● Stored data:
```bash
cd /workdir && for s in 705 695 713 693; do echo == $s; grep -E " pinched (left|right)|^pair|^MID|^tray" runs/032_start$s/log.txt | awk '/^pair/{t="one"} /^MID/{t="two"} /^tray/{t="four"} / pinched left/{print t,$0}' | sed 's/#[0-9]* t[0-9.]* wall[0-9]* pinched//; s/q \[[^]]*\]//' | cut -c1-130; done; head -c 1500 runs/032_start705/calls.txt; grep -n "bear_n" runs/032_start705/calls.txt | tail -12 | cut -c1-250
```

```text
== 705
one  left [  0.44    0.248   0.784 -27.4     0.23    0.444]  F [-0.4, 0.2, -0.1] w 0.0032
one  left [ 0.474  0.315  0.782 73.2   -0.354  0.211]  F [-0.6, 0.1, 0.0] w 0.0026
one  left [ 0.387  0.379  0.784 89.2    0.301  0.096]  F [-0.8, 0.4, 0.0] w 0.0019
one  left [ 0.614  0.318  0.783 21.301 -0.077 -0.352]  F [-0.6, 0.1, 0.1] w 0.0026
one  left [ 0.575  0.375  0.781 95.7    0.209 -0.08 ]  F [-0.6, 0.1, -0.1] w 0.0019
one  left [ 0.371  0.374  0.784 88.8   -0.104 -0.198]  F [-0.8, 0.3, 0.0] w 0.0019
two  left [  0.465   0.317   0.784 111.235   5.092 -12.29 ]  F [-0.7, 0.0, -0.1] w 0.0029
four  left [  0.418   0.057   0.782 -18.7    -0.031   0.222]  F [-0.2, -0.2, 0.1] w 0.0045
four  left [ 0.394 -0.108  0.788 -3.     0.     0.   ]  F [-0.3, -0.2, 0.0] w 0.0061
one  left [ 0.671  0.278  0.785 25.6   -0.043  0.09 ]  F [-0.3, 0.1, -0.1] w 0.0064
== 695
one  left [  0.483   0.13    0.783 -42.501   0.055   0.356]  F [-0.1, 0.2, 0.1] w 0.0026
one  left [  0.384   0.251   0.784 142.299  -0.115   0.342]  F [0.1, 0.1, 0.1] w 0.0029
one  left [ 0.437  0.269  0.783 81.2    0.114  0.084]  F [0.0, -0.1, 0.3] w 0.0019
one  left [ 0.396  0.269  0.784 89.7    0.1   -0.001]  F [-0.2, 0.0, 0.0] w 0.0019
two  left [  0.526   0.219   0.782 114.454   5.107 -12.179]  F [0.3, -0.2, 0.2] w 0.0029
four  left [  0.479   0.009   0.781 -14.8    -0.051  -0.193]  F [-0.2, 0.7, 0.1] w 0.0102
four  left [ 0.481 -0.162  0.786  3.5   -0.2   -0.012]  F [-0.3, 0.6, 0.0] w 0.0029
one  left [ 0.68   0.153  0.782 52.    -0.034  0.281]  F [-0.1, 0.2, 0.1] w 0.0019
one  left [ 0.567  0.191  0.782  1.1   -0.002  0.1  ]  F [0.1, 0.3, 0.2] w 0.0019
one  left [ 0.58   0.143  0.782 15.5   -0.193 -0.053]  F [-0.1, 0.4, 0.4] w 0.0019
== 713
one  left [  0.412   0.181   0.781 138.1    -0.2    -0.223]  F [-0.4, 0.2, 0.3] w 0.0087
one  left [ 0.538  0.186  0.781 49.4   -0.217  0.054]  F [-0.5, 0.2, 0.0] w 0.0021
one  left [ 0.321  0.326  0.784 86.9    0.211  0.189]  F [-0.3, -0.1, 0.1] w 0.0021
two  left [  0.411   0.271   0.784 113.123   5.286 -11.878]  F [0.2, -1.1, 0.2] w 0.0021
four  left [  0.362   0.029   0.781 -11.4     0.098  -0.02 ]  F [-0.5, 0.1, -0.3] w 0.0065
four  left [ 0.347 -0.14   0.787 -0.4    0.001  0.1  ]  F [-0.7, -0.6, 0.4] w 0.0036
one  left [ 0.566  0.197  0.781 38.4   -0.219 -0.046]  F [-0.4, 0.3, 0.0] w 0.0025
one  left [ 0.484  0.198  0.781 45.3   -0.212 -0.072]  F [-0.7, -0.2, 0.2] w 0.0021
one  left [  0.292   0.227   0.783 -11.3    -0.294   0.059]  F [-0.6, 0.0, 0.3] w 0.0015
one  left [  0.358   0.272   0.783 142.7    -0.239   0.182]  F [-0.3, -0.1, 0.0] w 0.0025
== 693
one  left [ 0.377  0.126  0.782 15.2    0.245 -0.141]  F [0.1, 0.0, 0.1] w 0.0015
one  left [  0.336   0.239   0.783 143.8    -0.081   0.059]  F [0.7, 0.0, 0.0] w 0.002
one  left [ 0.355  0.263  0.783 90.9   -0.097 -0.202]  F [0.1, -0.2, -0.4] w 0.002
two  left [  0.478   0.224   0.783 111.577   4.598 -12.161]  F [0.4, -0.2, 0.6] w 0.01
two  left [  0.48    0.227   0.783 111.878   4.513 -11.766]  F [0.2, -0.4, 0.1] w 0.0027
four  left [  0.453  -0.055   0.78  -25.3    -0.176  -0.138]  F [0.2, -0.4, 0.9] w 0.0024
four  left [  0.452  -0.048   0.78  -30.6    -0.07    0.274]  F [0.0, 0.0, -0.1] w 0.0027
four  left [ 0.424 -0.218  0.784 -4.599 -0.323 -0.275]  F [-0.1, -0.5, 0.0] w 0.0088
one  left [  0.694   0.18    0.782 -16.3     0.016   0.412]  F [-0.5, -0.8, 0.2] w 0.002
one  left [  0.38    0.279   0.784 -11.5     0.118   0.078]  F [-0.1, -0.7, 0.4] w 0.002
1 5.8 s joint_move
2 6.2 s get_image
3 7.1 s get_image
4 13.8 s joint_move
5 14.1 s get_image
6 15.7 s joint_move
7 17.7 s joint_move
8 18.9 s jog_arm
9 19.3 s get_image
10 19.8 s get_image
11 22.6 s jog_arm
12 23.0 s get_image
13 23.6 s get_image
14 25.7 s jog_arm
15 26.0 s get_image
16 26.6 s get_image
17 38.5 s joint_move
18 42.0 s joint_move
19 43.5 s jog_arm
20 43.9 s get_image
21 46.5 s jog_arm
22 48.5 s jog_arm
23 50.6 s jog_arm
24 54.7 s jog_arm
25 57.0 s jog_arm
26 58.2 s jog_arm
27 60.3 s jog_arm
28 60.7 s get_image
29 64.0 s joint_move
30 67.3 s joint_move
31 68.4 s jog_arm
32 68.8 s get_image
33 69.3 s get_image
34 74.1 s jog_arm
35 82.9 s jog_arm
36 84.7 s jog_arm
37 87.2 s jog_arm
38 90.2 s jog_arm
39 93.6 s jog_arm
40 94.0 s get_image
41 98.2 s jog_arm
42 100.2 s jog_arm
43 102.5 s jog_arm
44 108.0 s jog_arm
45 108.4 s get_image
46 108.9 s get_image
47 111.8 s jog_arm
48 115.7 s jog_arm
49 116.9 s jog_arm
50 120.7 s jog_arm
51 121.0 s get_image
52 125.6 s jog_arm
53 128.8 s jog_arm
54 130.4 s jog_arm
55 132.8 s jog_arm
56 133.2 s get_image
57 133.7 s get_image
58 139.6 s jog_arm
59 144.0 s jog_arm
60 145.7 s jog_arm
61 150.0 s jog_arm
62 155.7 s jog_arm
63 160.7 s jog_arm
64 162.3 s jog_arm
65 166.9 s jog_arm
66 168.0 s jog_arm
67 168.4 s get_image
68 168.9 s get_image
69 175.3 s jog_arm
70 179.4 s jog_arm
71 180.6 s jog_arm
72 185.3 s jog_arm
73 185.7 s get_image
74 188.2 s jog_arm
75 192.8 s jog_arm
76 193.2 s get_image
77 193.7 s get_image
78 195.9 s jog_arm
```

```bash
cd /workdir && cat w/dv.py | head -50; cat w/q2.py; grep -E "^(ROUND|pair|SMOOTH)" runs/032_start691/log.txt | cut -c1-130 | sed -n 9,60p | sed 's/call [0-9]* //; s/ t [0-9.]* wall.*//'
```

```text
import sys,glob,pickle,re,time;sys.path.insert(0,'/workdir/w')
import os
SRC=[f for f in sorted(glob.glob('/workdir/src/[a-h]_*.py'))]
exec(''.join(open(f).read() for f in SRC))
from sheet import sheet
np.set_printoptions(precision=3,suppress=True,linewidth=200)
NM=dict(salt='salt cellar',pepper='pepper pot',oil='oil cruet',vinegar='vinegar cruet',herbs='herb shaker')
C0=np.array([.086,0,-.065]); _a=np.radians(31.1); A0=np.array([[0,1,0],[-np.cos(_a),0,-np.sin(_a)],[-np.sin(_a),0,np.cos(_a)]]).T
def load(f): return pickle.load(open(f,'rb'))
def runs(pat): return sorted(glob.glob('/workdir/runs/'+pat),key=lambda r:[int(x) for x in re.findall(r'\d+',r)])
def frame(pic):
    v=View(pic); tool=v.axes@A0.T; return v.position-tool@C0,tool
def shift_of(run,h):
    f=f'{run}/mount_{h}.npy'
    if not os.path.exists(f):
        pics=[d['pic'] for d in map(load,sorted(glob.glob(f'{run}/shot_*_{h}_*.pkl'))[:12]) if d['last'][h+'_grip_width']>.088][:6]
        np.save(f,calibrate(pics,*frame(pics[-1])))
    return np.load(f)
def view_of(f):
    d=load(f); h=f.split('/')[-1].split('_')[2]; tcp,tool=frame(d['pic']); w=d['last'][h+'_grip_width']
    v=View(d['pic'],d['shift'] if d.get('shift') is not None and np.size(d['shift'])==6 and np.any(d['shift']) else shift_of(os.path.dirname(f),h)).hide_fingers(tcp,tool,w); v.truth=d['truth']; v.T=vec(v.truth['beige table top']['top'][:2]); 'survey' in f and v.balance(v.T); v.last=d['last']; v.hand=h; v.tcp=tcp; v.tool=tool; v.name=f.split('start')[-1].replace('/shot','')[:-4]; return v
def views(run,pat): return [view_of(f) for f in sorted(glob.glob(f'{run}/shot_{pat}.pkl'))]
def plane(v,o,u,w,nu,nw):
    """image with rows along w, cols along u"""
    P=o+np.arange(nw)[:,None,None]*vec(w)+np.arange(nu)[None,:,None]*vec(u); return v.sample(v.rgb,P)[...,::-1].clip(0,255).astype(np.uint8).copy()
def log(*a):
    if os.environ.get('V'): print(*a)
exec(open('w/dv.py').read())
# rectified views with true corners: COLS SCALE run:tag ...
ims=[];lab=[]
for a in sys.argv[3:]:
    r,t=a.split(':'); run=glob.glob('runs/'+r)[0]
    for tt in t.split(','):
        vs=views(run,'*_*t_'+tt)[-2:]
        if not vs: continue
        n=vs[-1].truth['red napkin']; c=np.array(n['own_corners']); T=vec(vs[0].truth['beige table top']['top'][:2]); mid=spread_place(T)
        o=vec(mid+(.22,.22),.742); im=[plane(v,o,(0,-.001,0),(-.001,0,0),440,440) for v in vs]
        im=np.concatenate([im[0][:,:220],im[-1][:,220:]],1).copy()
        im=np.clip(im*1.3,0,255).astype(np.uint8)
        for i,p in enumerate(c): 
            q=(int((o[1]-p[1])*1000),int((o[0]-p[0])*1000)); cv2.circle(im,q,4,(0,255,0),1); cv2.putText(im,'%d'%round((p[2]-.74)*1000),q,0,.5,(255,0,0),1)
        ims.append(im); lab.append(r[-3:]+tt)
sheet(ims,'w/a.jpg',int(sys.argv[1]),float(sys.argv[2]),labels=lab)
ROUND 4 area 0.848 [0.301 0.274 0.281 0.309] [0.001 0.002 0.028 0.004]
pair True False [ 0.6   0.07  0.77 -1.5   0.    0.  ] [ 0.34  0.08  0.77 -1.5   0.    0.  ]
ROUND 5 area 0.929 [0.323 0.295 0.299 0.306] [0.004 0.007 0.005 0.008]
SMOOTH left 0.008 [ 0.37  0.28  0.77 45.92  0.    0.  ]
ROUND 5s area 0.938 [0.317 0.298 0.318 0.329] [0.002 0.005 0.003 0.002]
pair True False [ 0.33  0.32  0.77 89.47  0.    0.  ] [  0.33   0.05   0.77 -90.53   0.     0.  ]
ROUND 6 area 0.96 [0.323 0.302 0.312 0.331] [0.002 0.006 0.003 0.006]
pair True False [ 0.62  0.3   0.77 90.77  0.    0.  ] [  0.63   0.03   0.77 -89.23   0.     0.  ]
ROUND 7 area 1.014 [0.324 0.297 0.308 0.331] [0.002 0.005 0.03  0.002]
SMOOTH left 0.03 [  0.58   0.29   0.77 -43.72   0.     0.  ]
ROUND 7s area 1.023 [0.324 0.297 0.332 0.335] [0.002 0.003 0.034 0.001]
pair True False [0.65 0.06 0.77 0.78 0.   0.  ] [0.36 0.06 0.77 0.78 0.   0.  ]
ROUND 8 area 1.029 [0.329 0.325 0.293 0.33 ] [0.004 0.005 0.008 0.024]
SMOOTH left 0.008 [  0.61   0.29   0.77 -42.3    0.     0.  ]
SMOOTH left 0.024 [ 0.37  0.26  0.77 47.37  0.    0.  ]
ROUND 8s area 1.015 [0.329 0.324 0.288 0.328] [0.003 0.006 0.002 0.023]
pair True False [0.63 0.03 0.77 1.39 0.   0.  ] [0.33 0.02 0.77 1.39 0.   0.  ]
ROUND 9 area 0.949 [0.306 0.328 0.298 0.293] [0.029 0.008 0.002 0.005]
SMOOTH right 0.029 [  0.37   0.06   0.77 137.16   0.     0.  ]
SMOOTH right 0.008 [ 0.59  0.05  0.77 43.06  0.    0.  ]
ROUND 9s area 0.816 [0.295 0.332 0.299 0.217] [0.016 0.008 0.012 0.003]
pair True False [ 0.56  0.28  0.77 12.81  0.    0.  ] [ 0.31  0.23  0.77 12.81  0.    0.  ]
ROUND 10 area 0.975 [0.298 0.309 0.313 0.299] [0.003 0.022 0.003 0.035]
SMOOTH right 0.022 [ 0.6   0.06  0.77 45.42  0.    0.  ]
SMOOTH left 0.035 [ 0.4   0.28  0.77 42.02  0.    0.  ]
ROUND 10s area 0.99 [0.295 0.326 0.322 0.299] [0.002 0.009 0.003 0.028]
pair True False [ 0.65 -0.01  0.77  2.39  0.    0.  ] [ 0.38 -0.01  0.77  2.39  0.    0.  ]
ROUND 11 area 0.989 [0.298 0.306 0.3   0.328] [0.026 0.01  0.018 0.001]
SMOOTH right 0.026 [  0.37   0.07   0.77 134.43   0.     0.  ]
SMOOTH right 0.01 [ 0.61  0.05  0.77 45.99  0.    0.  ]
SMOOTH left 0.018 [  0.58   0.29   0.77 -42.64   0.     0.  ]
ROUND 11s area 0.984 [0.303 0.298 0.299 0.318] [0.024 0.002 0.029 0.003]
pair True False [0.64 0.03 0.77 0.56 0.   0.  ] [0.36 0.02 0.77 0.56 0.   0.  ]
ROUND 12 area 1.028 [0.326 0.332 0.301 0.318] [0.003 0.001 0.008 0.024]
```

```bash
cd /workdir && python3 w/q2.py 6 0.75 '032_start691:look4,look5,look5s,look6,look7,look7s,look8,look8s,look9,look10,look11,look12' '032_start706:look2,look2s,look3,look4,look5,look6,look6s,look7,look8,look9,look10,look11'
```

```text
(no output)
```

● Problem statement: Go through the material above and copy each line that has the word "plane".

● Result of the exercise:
def plane(v,o,u,w,nu,nw):
        o=vec(mid+(.22,.22),.742); im=[plane(v,o,(0,-.001,0),(-.001,0,0),440,440) for v in vs]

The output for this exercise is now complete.